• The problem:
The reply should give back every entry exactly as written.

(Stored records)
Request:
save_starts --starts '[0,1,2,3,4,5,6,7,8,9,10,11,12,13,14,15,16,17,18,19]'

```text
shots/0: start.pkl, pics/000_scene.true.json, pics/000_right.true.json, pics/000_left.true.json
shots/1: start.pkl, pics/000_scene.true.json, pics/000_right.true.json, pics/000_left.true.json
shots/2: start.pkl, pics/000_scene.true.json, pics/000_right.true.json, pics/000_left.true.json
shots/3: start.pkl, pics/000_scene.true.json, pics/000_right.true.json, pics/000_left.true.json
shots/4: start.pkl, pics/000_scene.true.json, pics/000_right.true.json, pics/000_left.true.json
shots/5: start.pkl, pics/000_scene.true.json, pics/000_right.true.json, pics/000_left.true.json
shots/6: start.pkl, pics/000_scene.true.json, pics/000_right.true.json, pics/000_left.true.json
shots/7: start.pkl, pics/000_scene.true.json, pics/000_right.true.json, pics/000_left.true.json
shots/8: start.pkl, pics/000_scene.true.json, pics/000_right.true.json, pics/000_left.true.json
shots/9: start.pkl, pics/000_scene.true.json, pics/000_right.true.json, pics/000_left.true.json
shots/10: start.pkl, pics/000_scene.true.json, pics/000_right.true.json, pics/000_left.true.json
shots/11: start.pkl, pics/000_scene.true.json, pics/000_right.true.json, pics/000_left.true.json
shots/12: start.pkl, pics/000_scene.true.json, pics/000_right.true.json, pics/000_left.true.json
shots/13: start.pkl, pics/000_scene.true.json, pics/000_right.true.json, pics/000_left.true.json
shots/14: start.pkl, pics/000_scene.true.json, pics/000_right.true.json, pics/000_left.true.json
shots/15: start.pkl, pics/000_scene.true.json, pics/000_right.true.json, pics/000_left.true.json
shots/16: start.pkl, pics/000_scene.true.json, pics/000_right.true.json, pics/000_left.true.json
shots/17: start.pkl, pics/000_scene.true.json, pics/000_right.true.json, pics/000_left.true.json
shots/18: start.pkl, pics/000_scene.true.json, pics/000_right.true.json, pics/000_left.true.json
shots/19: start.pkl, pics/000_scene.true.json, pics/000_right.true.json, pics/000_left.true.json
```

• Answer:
Request:
save_starts --starts '[0,1,2,3,4,5,6,7,8,9,10,11,12,13,14,15,16,17,18,19]'

```text
shots/0: start.pkl, pics/000_scene.true.json, pics/000_right.true.json, pics/000_left.true.json
shots/1: start.pkl, pics/000_scene.true.json, pics/000_right.true.json, pics/000_left.true.json
shots/2: start.pkl, pics/000_scene.true.json, pics/000_right.true.json, pics/000_left.true.json
shots/3: start.pkl, pics/000_scene.true.json, pics/000_right.true.json, pics/000_left.true.json
shots/4: start.pkl, pics/000_scene.true.json, pics/000_right.true.json, pics/000_left.true.json
shots/5: start.pkl, pics/000_scene.true.json, pics/000_right.true.json, pics/000_left.true.json
shots/6: start.pkl, pics/000_scene.true.json, pics/000_right.true.json, pics/000_left.true.json
shots/7: start.pkl, pics/000_scene.true.json, pics/000_right.true.json, pics/000_left.true.json
shots/8: start.pkl, pics/000_scene.true.json, pics/000_right.true.json, pics/000_left.true.json
shots/9: start.pkl, pics/000_scene.true.json, pics/000_right.true.json, pics/000_left.true.json
shots/10: start.pkl, pics/000_scene.true.json, pics/000_right.true.json, pics/000_left.true.json
shots/11: start.pkl, pics/000_scene.true.json, pics/000_right.true.json, pics/000_left.true.json
shots/12: start.pkl, pics/000_scene.true.json, pics/000_right.true.json, pics/000_left.true.json
shots/13: start.pkl, pics/000_scene.true.json, pics/000_right.true.json, pics/000_left.true.json
shots/14: start.pkl, pics/000_scene.true.json, pics/000_right.true.json, pics/000_left.true.json
shots/15: start.pkl, pics/000_scene.true.json, pics/000_right.true.json, pics/000_left.true.json
shots/16: start.pkl, pics/000_scene.true.json, pics/000_right.true.json, pics/000_left.true.json
shots/17: start.pkl, pics/000_scene.true.json, pics/000_right.true.json, pics/000_left.true.json
shots/18: start.pkl, pics/000_scene.true.json, pics/000_right.true.json, pics/000_left.true.json
shots/19: start.pkl, pics/000_scene.true.json, pics/000_right.true.json, pics/000_left.true.json
```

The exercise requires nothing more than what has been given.